Jadi, kalau seseorang benar-benar menghormati Tuhan, dia hidup suci. Dia tidak mengharapkan kebahagiaan dari dunia ini. Tuhan tidak mungkin tidak menolong kita. Keadaan kita sekarang yang berantakan justru membawa kita untuk mengenal Tuhan. Sebab kalau tidak, maka kita tidak bisa duduk diam mendengar Firman. Kita mutar-mutar berpikir: “Hari ini mau makan di mana, mau nonton apa, mau belanja apa.” Kita tidak mencari Tuhan.

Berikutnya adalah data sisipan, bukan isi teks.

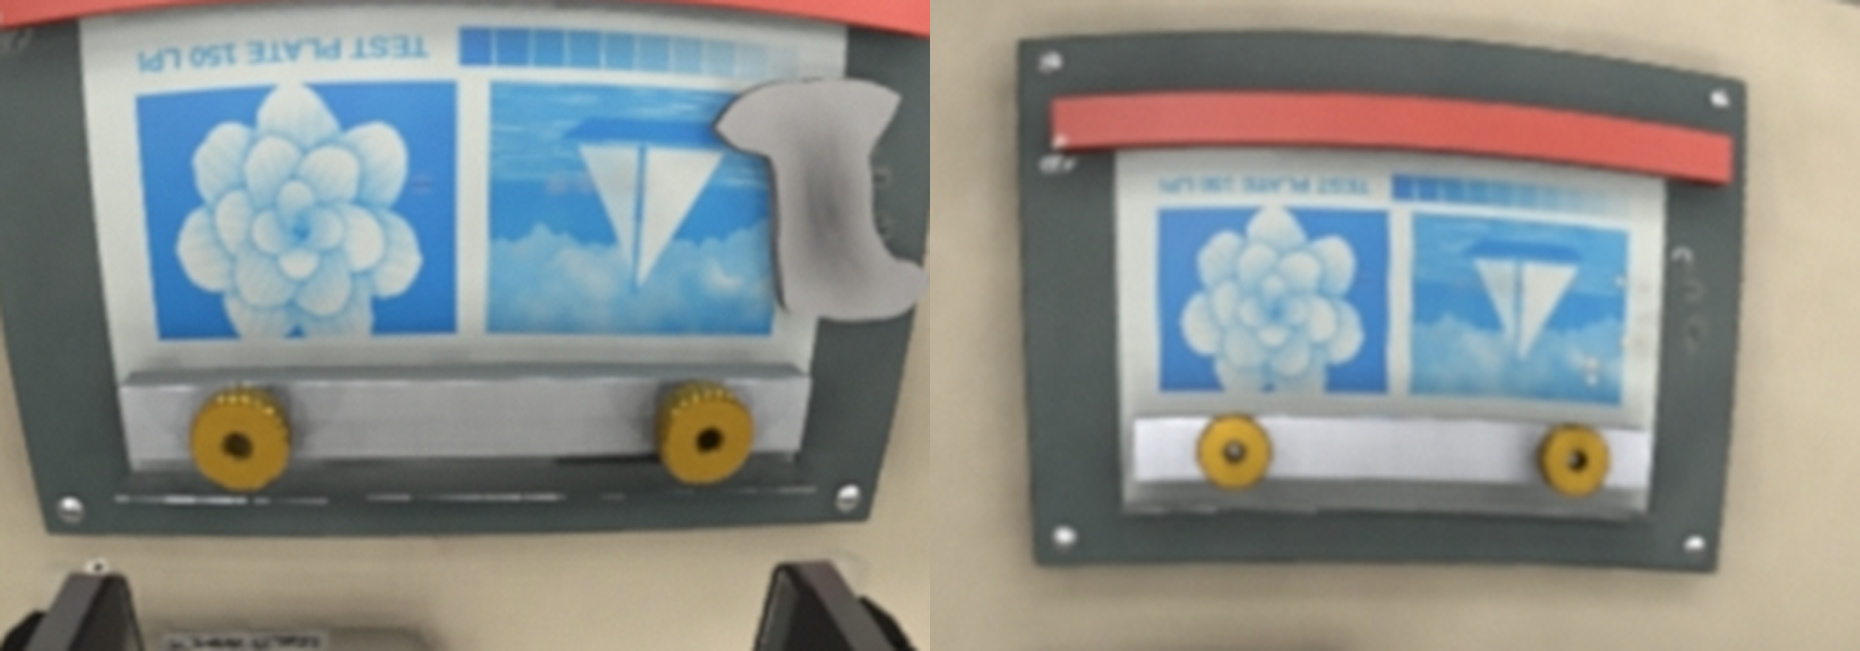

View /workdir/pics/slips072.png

Mungkin kita juga tidak hormat kepada orang tua, mungkin kita juga sewenang-wenang terhadap sesama. Keadaan kita saat ini adalah keadaan yang terbaik untuk kita. Sekarang yang kita lakukan adalah bagaimana meneguk Tuhan sebanyak-banyaknya. 

Orang yang tidak menghormati Tuhan dan tidak merasa membutuhkan Dia, adalah orang yang tidak percaya atau kurang percaya. Memang, percaya itu berproses. Maka, seiring dengan perjalanan waktu, orang mengenal Tuhan. Dari pengetahuan, lalu bersentuhan dengan Tuhan. Tentu melalui doa dan pengalaman hidup setiap hari dia memberi diri “digigit” oleh Tuhan, sehingga menerima perkara-perkara surgawi, dan mengerti betapa berharganya Tuhan. 

Ironis, banyak orang mengkhianati Tuhan tanpa dia sadari. Ketika mengharapkan sesuatu yang dia pandang akan membahagiakan, sejatinya, dia mengkhianati Tuhan. Mereka menganggap Tuhan itu murahan. Namun sebaliknya, orang yang percaya kepada Tuhan, pasti menghormati Tuhan dan memiliki perasaan membutuhkan Dia. Membutuhkan Dia bukan karena sesuatu, tetapi karena Dia sendiri. Lebih dari nyawanya, sebab apa artinya punya nyawa tanpa Tuhan. Tuhan dalam kesabaran-Nya masih menunggu kita sadar dan bertobat. Kita pagari diri kita dengan janji, sumpah, nazar, tekad, komitmen, sebab kita mau pulang. Kita mau pulang dalam keadaan berkenan di hadapan Tuhan. Karena kematian itu pasti, berdiri menghadapi pengadilan itu pasti, jadi kalau kita masih memiliki kesempatan hidup, kita benar-benar mempersiapkan diri. Supaya pada waktu kita pulang, hanya Tuhan yang kita miliki. 

Kalau hati kita masih bisa dikoyakkan oleh kesenangan dunia, kita tidak bisa dikoyakkan oleh kebenaran.